Halloween fantasies

I had an interesting dream last night, which given the season of the Witch I thought I’d share with you. It’s a dark, dank castle. Cobwebs everywhere, gloomy portraits with eyes which follow you, suits of armour that you’d swear moved occasionally – all the finest Haunted Castle clichés.

And as I walk through this cold, stone-lined building I see a light under one oaken door. Opening it I step into a huge hall. There in front of a roaring fire is home style guru Linda Barker, naked and bent over one of the bloody sofas she keeps trying to hock to us in drokking adverts right now while a huge, brick-red demon with a penis like a chainsaw is mercilessly sodomising her over her own sofa (with interest free credit). On the rug nearby is Lawrence Llewellyn-Bowen, also naked. His torso has been ripped open by the scissors Linda Barker uses in her other adverts – always cutting prices, snip, snip – and another demon is emptying his torso out and using his organs and his intestines for some rather original interior decoration and happily ignoring his cries of pain and protests that his liver colour clashes with the drapes.

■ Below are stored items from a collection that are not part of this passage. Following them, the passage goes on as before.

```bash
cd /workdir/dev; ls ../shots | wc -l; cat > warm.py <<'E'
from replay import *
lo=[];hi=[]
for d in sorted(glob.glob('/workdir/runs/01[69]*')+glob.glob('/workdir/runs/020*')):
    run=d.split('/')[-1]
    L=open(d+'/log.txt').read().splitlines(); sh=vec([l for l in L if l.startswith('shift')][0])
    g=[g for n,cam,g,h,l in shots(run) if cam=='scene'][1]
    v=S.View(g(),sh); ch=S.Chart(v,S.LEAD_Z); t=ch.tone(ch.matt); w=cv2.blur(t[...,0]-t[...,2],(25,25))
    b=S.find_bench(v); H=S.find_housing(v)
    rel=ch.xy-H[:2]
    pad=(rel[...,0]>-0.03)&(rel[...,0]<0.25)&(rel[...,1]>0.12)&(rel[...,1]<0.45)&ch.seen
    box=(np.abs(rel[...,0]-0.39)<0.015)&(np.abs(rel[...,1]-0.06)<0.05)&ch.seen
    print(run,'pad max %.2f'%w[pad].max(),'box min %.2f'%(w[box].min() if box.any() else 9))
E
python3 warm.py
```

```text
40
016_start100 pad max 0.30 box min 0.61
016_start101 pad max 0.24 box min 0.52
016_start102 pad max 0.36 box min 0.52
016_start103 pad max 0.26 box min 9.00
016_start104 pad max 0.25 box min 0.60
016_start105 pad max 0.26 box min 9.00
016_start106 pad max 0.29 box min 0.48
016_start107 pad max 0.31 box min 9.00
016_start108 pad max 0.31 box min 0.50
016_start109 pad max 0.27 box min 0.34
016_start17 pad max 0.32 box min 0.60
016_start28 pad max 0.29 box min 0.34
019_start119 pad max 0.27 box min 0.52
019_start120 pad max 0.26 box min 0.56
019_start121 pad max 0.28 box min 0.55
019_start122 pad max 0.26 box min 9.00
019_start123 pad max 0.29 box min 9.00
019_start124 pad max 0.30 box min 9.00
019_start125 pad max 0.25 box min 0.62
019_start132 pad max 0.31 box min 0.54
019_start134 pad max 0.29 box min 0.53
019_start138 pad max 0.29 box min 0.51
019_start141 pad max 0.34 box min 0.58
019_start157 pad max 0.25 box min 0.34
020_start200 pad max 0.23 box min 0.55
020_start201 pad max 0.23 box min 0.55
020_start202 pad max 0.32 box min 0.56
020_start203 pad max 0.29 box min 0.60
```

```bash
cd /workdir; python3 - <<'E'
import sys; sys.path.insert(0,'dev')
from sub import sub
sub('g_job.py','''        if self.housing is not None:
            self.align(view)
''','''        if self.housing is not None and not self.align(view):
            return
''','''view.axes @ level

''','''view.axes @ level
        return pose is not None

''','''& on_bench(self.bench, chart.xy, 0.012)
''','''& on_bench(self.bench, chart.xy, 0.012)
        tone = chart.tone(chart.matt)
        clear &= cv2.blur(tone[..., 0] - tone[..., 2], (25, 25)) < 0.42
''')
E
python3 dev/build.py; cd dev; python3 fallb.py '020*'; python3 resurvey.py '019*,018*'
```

You think there is some truth in the idea that our dreams often are an outlet for our daytime annoyances?

Coming soon, the new Big Brother which is set in a Nazi SS Experiment Camp… Vote for which inmate gets subjected to a wacky experiment by a mad Nazi scientist each week.

Oh, I love my dreams…If this is being sick I don’t want to be cured. Just keep me away from sharp objects.